4 minute read
Solving 3D-flow equations for blood vessels
Text: Ties Martens
Advertisement
Inside blood vessels, plaques can form on the vessel walls leading to a narrowed passage for the blood to flow through. As the plaques grow bigger, the risk that the blood vessel will be clogged becomes larger. As you can imagine, whenever this happens inside blood vessel that supplies the brain with blood this can have serious consequences. This problem is called ‘carotid artery disease’ and it is one of the most common causes of stroke. Luckily, when this problem is detected there are ways to reduce the plaques’ size and to increase the blood flow through specific arteries. However, these are usually drastic surgeries that could have an impact on the patient’s health, so it would be nice if it was possible to detect whether a certain person is at risk or not.

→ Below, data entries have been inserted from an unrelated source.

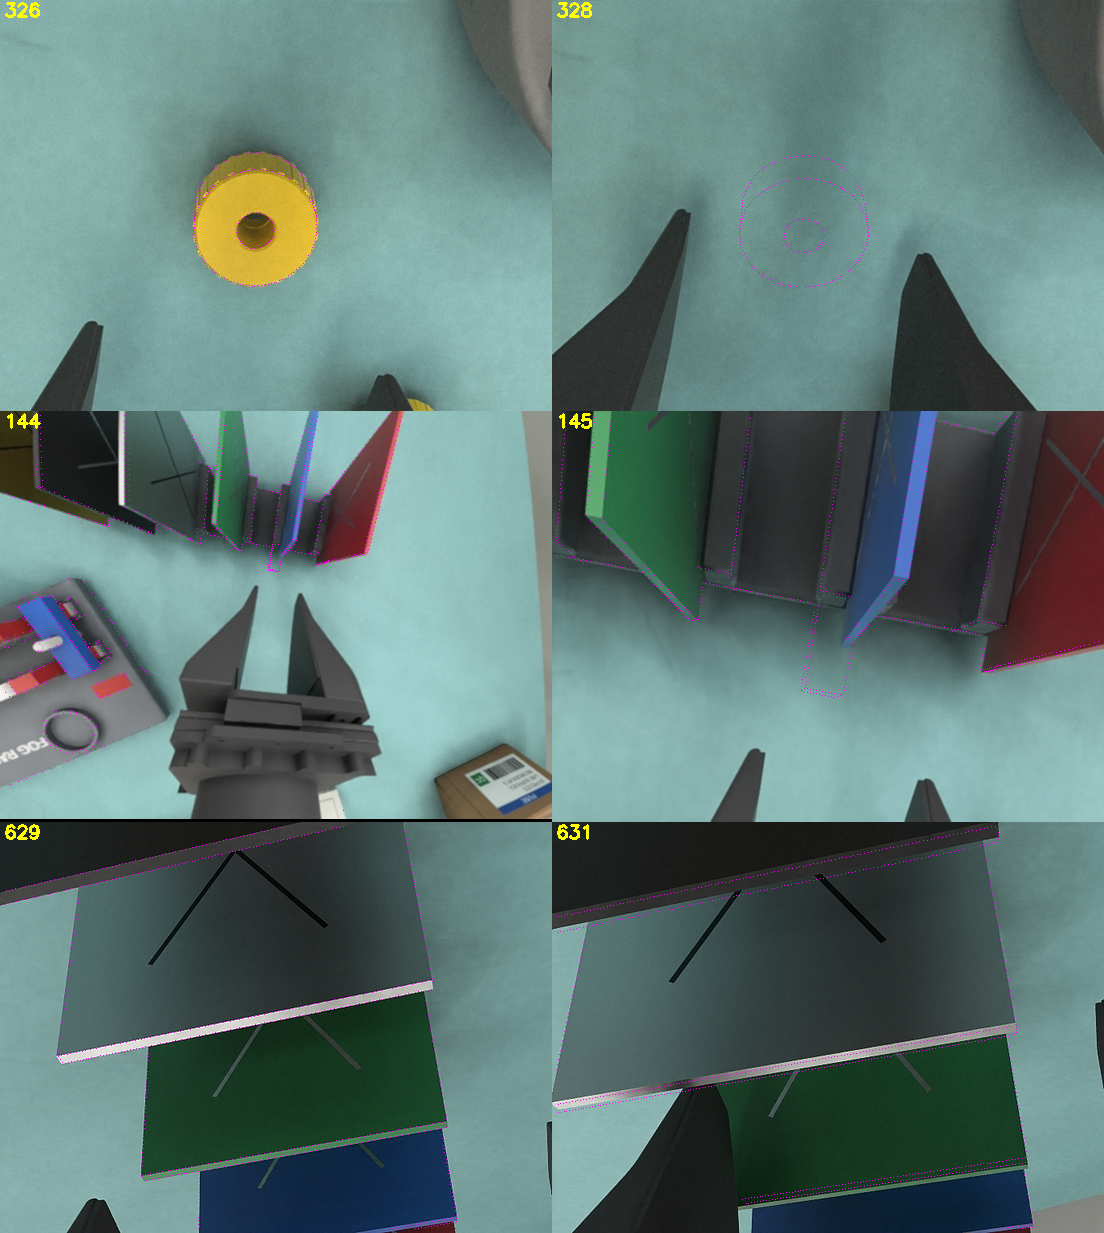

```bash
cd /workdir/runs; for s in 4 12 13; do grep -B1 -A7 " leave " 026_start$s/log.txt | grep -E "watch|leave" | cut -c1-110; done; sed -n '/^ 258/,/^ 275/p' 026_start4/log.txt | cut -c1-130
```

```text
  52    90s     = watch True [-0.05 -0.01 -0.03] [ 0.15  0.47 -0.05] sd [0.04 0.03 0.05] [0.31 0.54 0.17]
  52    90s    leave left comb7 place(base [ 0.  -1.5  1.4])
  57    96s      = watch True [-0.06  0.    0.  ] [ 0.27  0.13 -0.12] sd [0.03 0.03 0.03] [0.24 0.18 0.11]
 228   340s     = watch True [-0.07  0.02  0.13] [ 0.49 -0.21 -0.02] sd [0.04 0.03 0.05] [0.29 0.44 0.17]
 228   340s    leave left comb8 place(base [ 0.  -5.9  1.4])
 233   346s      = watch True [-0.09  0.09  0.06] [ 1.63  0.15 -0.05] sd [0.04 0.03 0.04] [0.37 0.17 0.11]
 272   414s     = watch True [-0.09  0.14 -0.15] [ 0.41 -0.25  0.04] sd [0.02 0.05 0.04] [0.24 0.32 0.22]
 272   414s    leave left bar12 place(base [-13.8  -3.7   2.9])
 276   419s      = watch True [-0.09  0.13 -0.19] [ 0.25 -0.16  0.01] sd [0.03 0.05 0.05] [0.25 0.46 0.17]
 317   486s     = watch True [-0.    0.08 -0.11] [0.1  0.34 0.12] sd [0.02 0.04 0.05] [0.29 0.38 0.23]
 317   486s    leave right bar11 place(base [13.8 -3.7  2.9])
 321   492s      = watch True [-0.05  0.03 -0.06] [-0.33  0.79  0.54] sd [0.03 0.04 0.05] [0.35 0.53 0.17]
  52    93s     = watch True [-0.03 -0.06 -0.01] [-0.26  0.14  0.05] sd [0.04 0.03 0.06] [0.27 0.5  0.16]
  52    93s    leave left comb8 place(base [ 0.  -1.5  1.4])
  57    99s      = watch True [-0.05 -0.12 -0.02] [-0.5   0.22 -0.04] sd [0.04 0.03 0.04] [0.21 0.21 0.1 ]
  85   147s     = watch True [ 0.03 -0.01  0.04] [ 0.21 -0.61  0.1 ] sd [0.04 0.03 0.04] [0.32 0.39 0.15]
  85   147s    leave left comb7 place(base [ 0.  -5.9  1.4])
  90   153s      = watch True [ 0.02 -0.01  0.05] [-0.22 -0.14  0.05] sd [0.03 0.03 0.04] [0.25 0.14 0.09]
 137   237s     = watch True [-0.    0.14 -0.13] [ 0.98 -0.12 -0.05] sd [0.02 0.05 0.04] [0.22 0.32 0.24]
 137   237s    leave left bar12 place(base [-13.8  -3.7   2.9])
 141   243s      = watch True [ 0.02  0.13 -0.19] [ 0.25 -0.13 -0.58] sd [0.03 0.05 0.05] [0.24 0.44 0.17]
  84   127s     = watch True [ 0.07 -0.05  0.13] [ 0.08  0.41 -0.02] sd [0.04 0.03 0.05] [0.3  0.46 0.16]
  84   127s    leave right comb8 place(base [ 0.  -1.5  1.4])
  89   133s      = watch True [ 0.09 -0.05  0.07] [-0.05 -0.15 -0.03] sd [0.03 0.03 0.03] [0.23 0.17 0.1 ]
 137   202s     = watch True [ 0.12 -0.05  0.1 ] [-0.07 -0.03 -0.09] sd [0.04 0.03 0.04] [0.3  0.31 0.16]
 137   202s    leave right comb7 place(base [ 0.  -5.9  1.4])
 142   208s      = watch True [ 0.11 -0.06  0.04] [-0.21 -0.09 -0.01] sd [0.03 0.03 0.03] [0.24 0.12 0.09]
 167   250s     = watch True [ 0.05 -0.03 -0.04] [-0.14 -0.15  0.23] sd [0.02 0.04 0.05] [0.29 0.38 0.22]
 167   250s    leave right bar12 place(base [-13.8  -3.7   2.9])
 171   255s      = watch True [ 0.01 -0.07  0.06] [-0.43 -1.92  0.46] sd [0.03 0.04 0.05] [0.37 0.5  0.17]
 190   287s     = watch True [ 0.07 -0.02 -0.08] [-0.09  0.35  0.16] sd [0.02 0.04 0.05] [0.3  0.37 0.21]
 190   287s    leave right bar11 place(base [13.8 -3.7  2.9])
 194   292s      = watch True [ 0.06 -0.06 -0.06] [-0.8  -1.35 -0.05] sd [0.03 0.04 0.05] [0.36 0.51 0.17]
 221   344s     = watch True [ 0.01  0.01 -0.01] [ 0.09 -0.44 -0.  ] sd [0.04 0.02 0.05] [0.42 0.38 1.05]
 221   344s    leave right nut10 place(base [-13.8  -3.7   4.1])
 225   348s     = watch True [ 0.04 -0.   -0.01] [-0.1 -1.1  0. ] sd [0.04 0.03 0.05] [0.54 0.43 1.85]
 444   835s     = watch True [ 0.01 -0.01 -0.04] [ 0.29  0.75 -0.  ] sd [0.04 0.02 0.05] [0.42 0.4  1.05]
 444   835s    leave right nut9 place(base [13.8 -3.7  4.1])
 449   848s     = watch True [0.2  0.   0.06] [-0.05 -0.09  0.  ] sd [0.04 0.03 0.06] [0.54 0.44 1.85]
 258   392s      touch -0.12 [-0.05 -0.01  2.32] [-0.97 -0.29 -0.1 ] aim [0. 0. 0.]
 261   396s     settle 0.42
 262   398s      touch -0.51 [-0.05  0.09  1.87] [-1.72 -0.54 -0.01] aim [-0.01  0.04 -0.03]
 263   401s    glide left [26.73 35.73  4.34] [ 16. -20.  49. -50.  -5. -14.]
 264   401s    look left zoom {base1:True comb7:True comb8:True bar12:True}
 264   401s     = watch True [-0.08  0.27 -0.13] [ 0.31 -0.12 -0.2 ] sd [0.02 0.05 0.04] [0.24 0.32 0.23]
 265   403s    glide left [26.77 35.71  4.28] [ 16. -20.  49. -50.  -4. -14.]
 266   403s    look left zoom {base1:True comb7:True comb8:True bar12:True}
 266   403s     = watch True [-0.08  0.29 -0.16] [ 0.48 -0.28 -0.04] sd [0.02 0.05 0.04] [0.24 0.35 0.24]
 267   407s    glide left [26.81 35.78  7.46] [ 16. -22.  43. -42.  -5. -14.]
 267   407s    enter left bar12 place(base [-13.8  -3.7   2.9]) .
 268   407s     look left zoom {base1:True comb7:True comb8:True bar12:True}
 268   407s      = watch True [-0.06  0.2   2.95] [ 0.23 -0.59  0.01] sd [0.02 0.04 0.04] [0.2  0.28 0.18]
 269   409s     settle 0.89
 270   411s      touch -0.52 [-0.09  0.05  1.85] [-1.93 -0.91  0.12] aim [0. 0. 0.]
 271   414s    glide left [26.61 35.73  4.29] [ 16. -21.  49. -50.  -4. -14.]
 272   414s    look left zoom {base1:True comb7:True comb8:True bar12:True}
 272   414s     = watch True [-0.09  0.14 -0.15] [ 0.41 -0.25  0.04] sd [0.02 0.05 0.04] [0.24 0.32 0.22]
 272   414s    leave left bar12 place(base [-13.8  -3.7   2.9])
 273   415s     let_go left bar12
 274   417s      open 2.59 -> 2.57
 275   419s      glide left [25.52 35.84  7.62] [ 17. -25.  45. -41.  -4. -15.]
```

Quantities of the blood flow like blood velocity, blood pressure and wall shear stress were found to correlate with plaque development inside an artery and are thus useful predictors to use when deciding whether surgery is recommended for a patient. Quantities describing this blood flow can be determined using methods like inserting a catheter into the blood vessel. However, of course invasive methods like these often have its complications and risks, and are often limited in accuracy because of real world influences.
Therefore, if non-invasive methods could have the same level of accuracy (or better), these would be preferred.
A possible approach would be to use MRI-scans of the blood vessels to find the shape of them, and modelling the blood flow inside these arteries by solving 3D-flow equations inside them using patient-specific estimates for the values of the boundary conditions. This is exactly what I have done in my Bachelor’s Assignment.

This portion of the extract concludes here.